By Karen Haberman

Antarctic krill (Euphausia superba) are much more than mere whale food. These small, shrimp-like animals are incredible survivors. They may live up to six years, a remarkable old age for such a small animal. Also, they look delicate, but are strong for their size. They can swim against fairly strong currents, using five pairs of small legs (called pleopods) on the underside of their tail-like abdomen to propel themselves through the water, and can even flip their tail for a quick direction change.

Krill are efficient at feeding on phytoplankton (small plant-like cells). The krill sweep the water with bristled feeding legs which form a meshed basket around their mouth. The phytoplankton get caught in the mesh when the water is strained out. This is much the same method as baleen whales use to feed on krill! When there is lots of phytoplankton in the water, the krills’ packed guts turn very dark green.

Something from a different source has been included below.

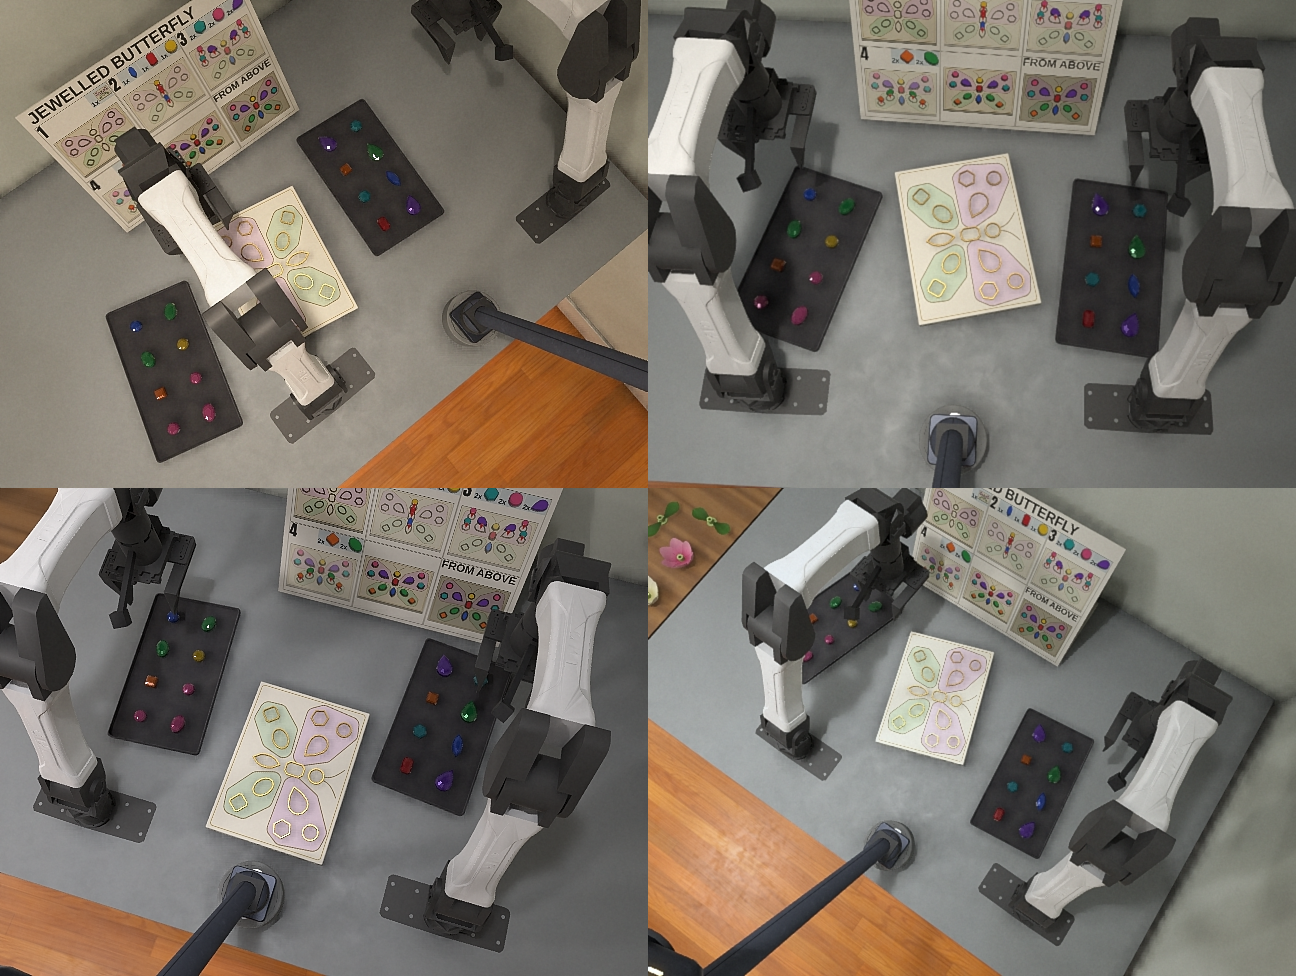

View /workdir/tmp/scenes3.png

Phytoplankton is scarce during the winter but, luckily, the adults can survive without eating for many months. Unlike the adults, young krill must eat during the winter or they will die. We aren’t sure where they get their winter food, but divers sometimes see them on the underside of ice, scraping off the ice algae which grows there. This may be the key to their winter survival.

In the waters surrounding Antarctica, krill are abundant and are food for many creatures. Krill often school, and their schools can include thousands, or even millions, of individuals! Most species of birds and mammals in the Southern Ocean, including humpback and minke whales, feed on krill. Some of them, like Adélie penguins and crabeater seals, dine almost exclusively on krill for at least part of the year. Clearly, krill are important for the survival of many Southern Ocean animals.

Because of their importance, Antarctic krill have been the focus of many studies. My graduate advisors, Dr. Robin Ross and Dr. Langdon Quetin, have studied krill for over ten years, focusing on their survival, growth and reproduction. Recently, our research group joined forces with several other biologists and oceanographers in a project titled “The Antarctic Ecosystem: An Ice-Dominated Environment,” one of the National Science Foundation’s eighteen Long-Term Ecological Research (LTER) projects.

The key study organisms are phytoplankton, ice algae, krill, Antarctic silverfish, Adélie penguins and south polar skuas. (Skuas are hawk-like or falcon-like sea birds who take food from gulls and terns or from the water.) They were chosen because of their abundance and importance in the Antarctic food web. While much has been learned by studying individual parts of this ecosystem, we hope this joint venture will allow us to understand how these pieces fit together.

As the title of our project suggests, we believe that ice is important in the life cycles of Antarctic marine organisms. Sea ice extends outward from the Antarctic continent, covering a large part of its surrounding ocean. During winter in the southern hemisphere, the ice cover is fairly thick and continuous. The ice melts and recedes during the spring and summer, shrinking to about half of its winter extent. As the ice melts and the day length increases during the spring, conditions at the ice edge become ideal for the growth of phytoplankton. This event is important to the krill, which feed upon phytoplankton, as well as to other creatures who feed either on the phytoplankton or on the krill.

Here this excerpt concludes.